Несколько килобайт назад я спросил – зачем этим людям мудрость книги Алена де Боттона? Настало время подумать, зачем эта мудрость мне. Ведь де Боттон учит непредвзято смотреть на жителей чужих стран, и учиться этому нужно не сходя с места. Поэтому я спрашиваю: откуда в последних абзацах моей рецензии снобистская уверенность в том, что я – чем-то лучше моих попутчиков? Что любовь к мудрости – только для меня? Что я один здесь такой умный, чтобы рассуждать о Гегеле и Канте, делая вид, что понимаю про величественное и возвышенное не хуже де Боттона?
Не надо задирать нос. Перед лицом хорошей книги читатели равны – а Ален де Боттон написал очень хорошую книгу. Читатель, открыв ее, не сможет оторваться – хотя назвать ее «остросюжетной» не поворачивается язык. Она интересная, неожиданная и парадоксальная. Может быть, слово «возвышенная» к ней тоже нельзя применить – но все равно она возвышает и радует.

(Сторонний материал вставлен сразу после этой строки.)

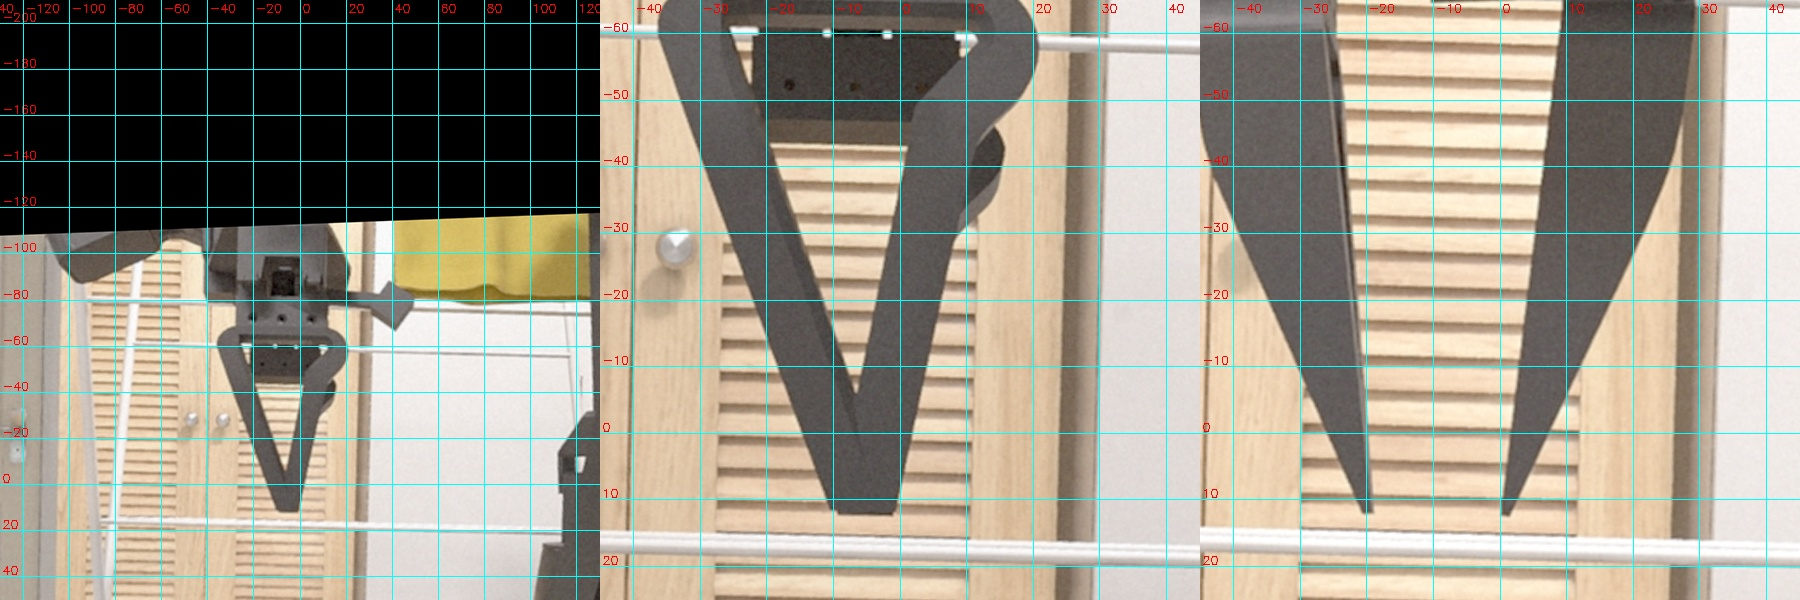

В самолете или в отеле мы открываем голубенькую книжку, напечатанную на газетной бумаге. Мы узнаем, что в путешествие нас погнала жажда счастья, любопытство, надежда прикоснуться к Богу.
Дочитав книгу и вернувшись после отпуска домой, мы понимаем: как всегда, путешествие, о котором говорит де Боттон, – только метафора нашей жизни.
Жажда счастья, любопытство, надежда ощутить присутствие Божества. Открытость новому и непредвзятость. Это вещи не на две недели в году, а на каждый день. Если мы это поняли – значит, не зря читали де Боттона.
Значит, летний отпуск прошел не зря.